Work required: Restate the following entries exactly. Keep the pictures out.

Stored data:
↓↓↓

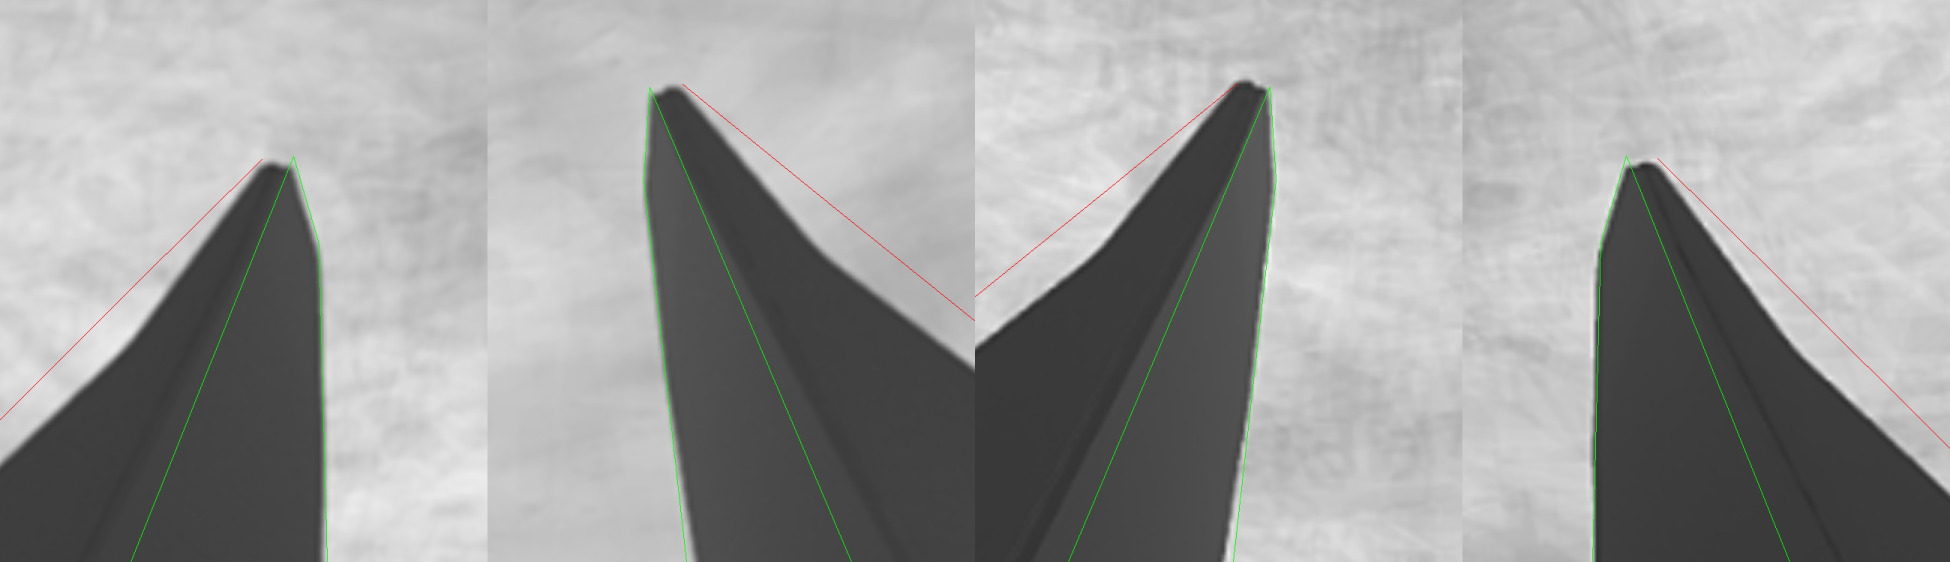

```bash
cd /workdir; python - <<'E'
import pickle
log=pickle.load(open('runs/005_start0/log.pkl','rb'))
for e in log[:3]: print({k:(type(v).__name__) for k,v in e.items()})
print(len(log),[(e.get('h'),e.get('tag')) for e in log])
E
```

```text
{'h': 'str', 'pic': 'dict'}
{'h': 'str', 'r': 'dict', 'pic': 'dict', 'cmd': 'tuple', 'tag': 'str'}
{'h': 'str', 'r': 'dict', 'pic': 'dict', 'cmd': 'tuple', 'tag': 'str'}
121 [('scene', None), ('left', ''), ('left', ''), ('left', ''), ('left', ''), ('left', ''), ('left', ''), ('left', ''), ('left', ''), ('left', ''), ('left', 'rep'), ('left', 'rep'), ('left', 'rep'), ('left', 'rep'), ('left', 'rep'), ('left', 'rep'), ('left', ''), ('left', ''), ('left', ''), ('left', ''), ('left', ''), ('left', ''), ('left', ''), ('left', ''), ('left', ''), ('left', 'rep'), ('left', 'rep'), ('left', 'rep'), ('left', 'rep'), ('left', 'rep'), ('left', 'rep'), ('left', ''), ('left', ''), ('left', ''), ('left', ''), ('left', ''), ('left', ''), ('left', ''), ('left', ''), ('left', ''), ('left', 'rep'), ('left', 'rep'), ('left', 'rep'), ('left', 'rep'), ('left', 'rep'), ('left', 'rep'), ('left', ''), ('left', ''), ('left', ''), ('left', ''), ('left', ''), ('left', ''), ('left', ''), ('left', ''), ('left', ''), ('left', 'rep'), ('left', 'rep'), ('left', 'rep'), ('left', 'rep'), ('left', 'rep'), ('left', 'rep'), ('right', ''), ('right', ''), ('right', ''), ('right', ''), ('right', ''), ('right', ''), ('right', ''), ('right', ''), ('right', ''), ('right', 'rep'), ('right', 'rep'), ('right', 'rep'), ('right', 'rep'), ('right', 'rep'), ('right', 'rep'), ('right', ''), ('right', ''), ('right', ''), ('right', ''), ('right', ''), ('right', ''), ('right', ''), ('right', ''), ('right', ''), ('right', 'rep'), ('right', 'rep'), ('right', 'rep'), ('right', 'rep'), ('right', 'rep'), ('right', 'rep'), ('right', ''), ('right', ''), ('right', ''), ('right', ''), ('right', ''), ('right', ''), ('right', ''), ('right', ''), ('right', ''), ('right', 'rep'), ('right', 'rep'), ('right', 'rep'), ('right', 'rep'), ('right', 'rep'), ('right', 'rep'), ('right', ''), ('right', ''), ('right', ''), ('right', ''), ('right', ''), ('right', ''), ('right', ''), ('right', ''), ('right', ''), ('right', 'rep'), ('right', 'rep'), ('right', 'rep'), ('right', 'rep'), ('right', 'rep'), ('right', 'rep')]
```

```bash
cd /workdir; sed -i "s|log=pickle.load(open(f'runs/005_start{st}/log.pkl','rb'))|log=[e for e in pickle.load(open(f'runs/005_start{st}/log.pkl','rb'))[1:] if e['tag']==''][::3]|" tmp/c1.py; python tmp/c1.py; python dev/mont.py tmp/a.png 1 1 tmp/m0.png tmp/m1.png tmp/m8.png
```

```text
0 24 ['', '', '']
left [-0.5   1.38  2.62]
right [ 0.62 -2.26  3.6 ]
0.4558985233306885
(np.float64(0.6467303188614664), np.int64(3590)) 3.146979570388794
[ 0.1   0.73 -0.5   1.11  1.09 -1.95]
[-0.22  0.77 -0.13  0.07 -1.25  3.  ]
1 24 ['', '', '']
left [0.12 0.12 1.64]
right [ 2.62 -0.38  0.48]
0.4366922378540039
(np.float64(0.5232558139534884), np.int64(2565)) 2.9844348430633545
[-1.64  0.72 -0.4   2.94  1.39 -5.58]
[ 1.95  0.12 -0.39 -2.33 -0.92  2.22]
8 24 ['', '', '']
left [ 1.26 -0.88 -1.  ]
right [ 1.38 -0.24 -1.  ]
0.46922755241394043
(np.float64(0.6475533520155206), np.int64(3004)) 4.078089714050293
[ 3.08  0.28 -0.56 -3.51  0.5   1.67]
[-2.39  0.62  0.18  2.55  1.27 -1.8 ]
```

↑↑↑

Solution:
```bash
cd /workdir; python - <<'E'
import pickle
log=pickle.load(open('runs/005_start0/log.pkl','rb'))
for e in log[:3]: print({k:(type(v).__name__) for k,v in e.items()})
print(len(log),[(e.get('h'),e.get('tag')) for e in log])
E
```

```text
{'h': 'str', 'pic': 'dict'}
{'h': 'str', 'r': 'dict', 'pic': 'dict', 'cmd': 'tuple', 'tag': 'str'}
{'h': 'str', 'r': 'dict', 'pic': 'dict', 'cmd': 'tuple', 'tag': 'str'}
121 [('scene', None), ('left', ''), ('left', ''), ('left', ''), ('left', ''), ('left', ''), ('left', ''), ('left', ''), ('left', ''), ('left', ''), ('left', 'rep'), ('left', 'rep'), ('left', 'rep'), ('left', 'rep'), ('left', 'rep'), ('left', 'rep'), ('left', ''), ('left', ''), ('left', ''), ('left', ''), ('left', ''), ('left', ''), ('left', ''), ('left', ''), ('left', ''), ('left', 'rep'), ('left', 'rep'), ('left', 'rep'), ('left', 'rep'), ('left', 'rep'), ('left', 'rep'), ('left', ''), ('left', ''), ('left', ''), ('left', ''), ('left', ''), ('left', ''), ('left', ''), ('left', ''), ('left', ''), ('left', 'rep'), ('left', 'rep'), ('left', 'rep'), ('left', 'rep'), ('left', 'rep'), ('left', 'rep'), ('left', ''), ('left', ''), ('left', ''), ('left', ''), ('left', ''), ('left', ''), ('left', ''), ('left', ''), ('left', ''), ('left', 'rep'), ('left', 'rep'), ('left', 'rep'), ('left', 'rep'), ('left', 'rep'), ('left', 'rep'), ('right', ''), ('right', ''), ('right', ''), ('right', ''), ('right', ''), ('right', ''), ('right', ''), ('right', ''), ('right', ''), ('right', 'rep'), ('right', 'rep'), ('right', 'rep'), ('right', 'rep'), ('right', 'rep'), ('right', 'rep'), ('right', ''), ('right', ''), ('right', ''), ('right', ''), ('right', ''), ('right', ''), ('right', ''), ('right', ''), ('right', ''), ('right', 'rep'), ('right', 'rep'), ('right', 'rep'), ('right', 'rep'), ('right', 'rep'), ('right', 'rep'), ('right', ''), ('right', ''), ('right', ''), ('right', ''), ('right', ''), ('right', ''), ('right', ''), ('right', ''), ('right', ''), ('right', 'rep'), ('right', 'rep'), ('right', 'rep'), ('right', 'rep'), ('right', 'rep'), ('right', 'rep'), ('right', ''), ('right', ''), ('right', ''), ('right', ''), ('right', ''), ('right', ''), ('right', ''), ('right', ''), ('right', ''), ('right', 'rep'), ('right', 'rep'), ('right', 'rep'), ('right', 'rep'), ('right', 'rep'), ('right', 'rep')]
```

```bash
cd /workdir; sed -i "s|log=pickle.load(open(f'runs/005_start{st}/log.pkl','rb'))|log=[e for e in pickle.load(open(f'runs/005_start{st}/log.pkl','rb'))[1:] if e['tag']==''][::3]|" tmp/c1.py; python tmp/c1.py; python dev/mont.py tmp/a.png 1 1 tmp/m0.png tmp/m1.png tmp/m8.png
```

```text
0 24 ['', '', '']
left [-0.5   1.38  2.62]
right [ 0.62 -2.26  3.6 ]
0.4558985233306885
(np.float64(0.6467303188614664), np.int64(3590)) 3.146979570388794
[ 0.1   0.73 -0.5   1.11  1.09 -1.95]
[-0.22  0.77 -0.13  0.07 -1.25  3.  ]
1 24 ['', '', '']
left [0.12 0.12 1.64]
right [ 2.62 -0.38  0.48]
0.4366922378540039
(np.float64(0.5232558139534884), np.int64(2565)) 2.9844348430633545
[-1.64  0.72 -0.4   2.94  1.39 -5.58]
[ 1.95  0.12 -0.39 -2.33 -0.92  2.22]
8 24 ['', '', '']
left [ 1.26 -0.88 -1.  ]
right [ 1.38 -0.24 -1.  ]
0.46922755241394043
(np.float64(0.6475533520155206), np.int64(3004)) 4.078089714050293
[ 3.08  0.28 -0.56 -3.51  0.5   1.67]
[-2.39  0.62  0.18  2.55  1.27 -1.8 ]
```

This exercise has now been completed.